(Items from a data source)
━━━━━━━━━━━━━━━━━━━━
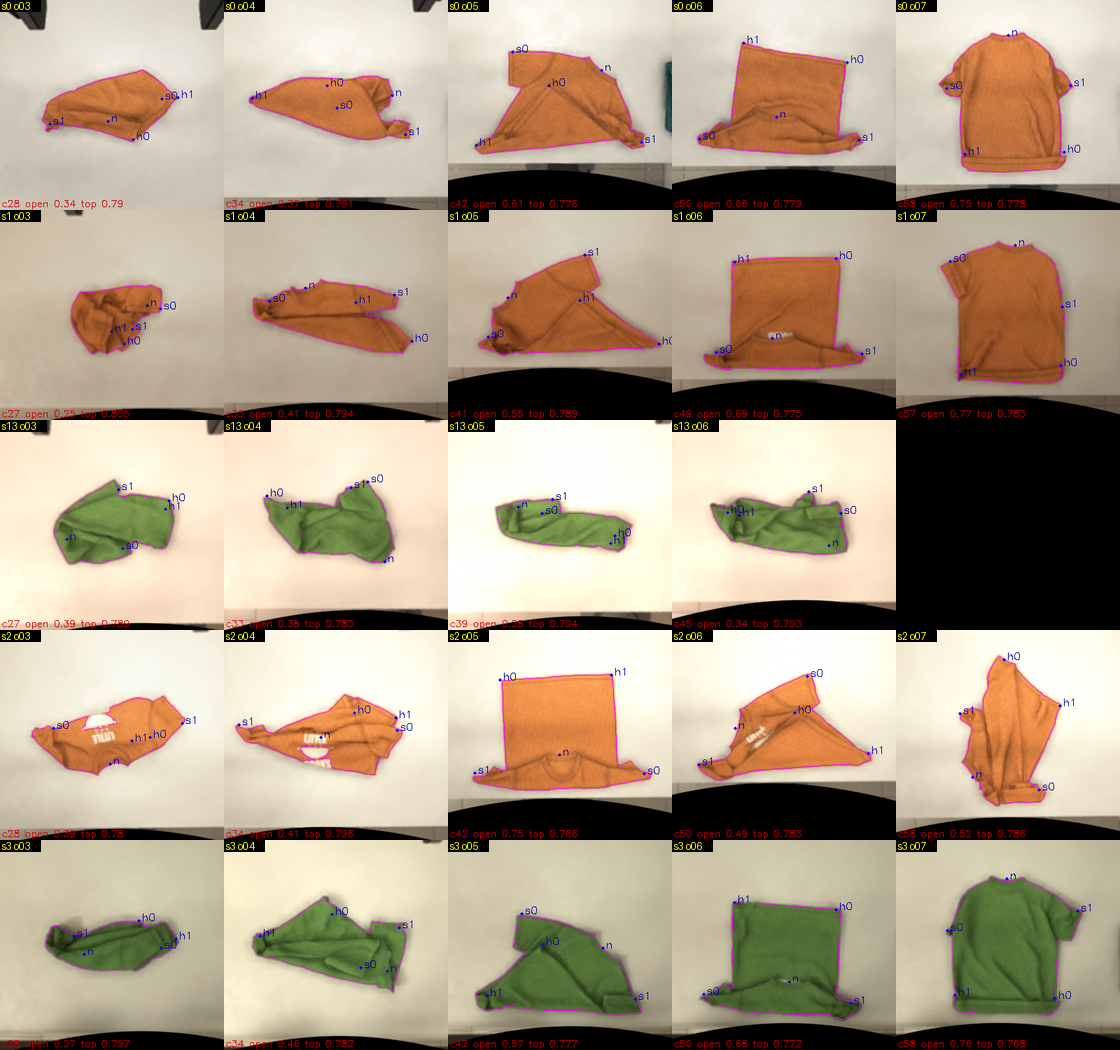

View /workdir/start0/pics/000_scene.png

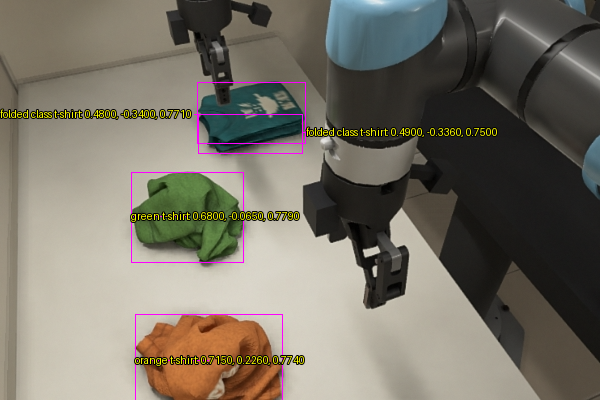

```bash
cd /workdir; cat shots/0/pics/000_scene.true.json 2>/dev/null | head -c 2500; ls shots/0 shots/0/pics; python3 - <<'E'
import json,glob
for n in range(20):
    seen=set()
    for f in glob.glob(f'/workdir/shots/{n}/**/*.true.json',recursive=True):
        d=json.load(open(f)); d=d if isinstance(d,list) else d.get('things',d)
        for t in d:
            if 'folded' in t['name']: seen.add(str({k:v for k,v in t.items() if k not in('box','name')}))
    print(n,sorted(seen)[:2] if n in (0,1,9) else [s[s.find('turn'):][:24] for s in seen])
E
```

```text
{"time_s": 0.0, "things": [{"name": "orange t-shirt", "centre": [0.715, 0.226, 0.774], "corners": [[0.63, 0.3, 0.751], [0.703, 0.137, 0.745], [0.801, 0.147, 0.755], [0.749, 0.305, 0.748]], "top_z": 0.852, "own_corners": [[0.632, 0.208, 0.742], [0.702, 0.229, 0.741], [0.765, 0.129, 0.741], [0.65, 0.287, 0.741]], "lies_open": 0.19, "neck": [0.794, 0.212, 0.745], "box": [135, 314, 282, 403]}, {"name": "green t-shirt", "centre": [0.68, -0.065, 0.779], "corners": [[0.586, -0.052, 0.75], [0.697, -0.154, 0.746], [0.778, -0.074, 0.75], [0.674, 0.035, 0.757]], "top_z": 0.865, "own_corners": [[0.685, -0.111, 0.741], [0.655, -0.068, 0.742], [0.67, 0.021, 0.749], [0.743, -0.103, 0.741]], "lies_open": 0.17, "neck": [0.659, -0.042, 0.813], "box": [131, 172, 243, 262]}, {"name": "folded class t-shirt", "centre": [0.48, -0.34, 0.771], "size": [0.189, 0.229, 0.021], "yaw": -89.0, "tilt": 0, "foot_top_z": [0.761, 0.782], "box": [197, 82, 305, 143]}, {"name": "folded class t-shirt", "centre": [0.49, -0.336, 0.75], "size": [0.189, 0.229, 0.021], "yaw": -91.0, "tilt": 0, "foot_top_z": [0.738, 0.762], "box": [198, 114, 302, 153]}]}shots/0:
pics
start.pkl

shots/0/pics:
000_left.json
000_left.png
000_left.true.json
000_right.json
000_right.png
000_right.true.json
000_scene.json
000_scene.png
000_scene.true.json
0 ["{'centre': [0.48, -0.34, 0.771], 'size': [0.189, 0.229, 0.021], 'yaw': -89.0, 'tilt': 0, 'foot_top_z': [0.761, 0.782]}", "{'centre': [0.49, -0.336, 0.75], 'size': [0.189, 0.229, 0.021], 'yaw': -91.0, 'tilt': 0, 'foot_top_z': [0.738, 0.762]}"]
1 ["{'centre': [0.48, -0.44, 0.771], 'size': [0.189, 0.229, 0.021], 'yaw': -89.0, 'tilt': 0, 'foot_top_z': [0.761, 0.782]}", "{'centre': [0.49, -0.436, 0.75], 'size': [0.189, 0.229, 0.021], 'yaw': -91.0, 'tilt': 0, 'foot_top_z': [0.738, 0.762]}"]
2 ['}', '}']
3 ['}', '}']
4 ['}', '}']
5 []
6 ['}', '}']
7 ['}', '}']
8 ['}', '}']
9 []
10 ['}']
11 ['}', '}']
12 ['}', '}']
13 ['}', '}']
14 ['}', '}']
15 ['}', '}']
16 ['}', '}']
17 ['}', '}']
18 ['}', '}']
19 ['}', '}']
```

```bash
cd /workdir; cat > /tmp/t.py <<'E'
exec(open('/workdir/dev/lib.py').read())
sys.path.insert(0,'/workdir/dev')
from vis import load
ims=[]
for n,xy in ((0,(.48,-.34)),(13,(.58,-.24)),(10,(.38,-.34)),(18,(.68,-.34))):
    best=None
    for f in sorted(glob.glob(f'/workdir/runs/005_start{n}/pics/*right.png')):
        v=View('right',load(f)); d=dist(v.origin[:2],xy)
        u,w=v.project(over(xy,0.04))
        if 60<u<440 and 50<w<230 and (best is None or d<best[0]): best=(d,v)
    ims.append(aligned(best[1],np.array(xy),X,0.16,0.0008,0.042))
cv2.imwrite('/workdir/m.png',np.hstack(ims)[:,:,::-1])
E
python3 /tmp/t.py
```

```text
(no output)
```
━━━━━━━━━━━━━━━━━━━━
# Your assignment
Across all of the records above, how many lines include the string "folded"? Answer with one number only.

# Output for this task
2